Dari ekspresi yang Devian pasang sekarang, Peyvitta cukup menyadari ada sebuah perubahan dari ekspresi Devian yang biasanya. Memang tidak bisa dengan begitu saja menunjukkan kalau dirinya sedang baik-baik saja, meski sudah dicoba/

"Kak Dev kenapa?" Peyvitta mencoba untuk bertanya, karena siapa tahu Devian sekarang mau memberitahu Peyvitta tentang apa yang sudah terjadi.

"Gue gak papa, emangnya kenapa?" tanya balik Devian.

Sudah Peyvitta duga kalau Devian pasti tidak akan memberitahu dirinya tentang apa yang sudah terjadi atau tentang apa yang sudah mereka bicarakan. Peyvitta mencoba untuk mengubur rasa penasarannya agar semuanya baik-baik saja dan tidak membuat Devian curiga.

"Kak Dev abis teleponan sama siapa pagi-pagi?" tanya Peyvitta.

Devian tahu kalau Peyvitta tadi melihat dirinya yang mengakhiri telepon. Jadi, Devian tidak bisa berbohong kali ini.

"Bokap." Devian berucap dengan begitu enteng sambil memperhatikan layar teleponnya. Peyvitta melihat layar telepon itu.

Dengan mengetahui kalau orang yang baru saja menghubungi Devian adalah Ayahnya, maka Peyvitta yang semula hanya mengira kalau Devian tengah membicarakan hal itu bersama dengan Ayahnya, menjadi begitu yakin.

"Oh iya," jawab Peyvitta enteng.

"Gak perlu cemburu," ucap Devian. Devian terlihat tersenyum di ujung kalimatnya.

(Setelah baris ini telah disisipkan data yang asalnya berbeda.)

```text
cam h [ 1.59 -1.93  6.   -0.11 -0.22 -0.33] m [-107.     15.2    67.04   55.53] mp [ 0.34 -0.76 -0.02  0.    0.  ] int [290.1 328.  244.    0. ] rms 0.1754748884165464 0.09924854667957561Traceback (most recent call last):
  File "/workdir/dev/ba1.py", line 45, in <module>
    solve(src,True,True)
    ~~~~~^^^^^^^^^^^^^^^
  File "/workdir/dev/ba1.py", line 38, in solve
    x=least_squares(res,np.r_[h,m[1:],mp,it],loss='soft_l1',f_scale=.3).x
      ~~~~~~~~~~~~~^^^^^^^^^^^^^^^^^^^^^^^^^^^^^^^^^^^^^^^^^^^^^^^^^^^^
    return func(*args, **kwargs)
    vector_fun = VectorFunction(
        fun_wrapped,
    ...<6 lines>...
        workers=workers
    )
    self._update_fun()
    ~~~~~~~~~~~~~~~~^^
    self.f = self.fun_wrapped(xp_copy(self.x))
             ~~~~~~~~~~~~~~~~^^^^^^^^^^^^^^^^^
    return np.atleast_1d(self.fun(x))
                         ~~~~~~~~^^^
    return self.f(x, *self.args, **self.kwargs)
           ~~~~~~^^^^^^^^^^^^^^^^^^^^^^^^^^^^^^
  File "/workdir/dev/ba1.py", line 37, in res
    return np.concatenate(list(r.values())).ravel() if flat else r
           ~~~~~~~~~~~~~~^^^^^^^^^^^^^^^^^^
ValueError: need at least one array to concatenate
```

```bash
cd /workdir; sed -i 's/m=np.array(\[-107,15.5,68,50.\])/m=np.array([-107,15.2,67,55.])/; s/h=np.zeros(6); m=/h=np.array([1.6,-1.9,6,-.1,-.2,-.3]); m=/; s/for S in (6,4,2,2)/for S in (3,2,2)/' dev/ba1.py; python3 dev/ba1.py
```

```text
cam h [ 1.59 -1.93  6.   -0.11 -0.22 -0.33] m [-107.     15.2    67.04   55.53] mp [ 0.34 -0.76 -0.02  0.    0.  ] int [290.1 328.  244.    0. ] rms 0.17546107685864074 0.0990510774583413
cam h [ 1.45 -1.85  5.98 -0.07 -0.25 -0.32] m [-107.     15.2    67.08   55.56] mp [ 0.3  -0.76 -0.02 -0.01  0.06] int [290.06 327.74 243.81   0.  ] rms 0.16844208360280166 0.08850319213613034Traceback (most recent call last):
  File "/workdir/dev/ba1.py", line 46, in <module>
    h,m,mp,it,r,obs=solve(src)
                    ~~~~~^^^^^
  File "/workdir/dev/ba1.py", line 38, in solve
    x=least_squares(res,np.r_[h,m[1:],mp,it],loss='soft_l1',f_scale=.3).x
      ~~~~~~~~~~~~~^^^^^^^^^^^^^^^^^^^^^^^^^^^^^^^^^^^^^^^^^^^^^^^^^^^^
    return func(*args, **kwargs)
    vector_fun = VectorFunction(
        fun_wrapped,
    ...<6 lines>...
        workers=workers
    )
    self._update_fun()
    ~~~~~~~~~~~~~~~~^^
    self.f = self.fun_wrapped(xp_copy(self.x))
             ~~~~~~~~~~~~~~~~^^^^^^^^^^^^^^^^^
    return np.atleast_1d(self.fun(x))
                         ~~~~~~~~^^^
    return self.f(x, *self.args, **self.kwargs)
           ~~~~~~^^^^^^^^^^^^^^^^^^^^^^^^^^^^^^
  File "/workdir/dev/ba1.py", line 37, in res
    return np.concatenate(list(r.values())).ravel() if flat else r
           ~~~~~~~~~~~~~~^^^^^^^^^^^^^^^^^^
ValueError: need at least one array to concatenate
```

Senyuman lo itu palsu Kak.

Peyvitta bisa membedakan mana senyuman yang asli dan juga mana senyuman yang palsu, secara Peyvitta sering tersenyum palsu. Jadi, bisa dengan mudah untuk Peyvitta mengetahui apakah orang yang tengah berbicara dengannya tersenyum asli atau palsu.

"Mau berangkat sekarang?" tanya Peyvitta.

"Yuk." Devian kemudian memberikan helm kepada Peyvitta. Setelah menggunakan helm itu, akhirnya Peyvitta naik ke atas motor Devian.

Saat di tengah perjalanan, Peyvitta tiba-tiba terpikirkan akan hal itu. Peyvitta bingung harus melakukan apa.

Apa yang harus gue lakukan setelah gue tahu semua tentang hal ini? Apa mungkin gue akan bersikap egois dalam hal ini atau justru sebaliknya?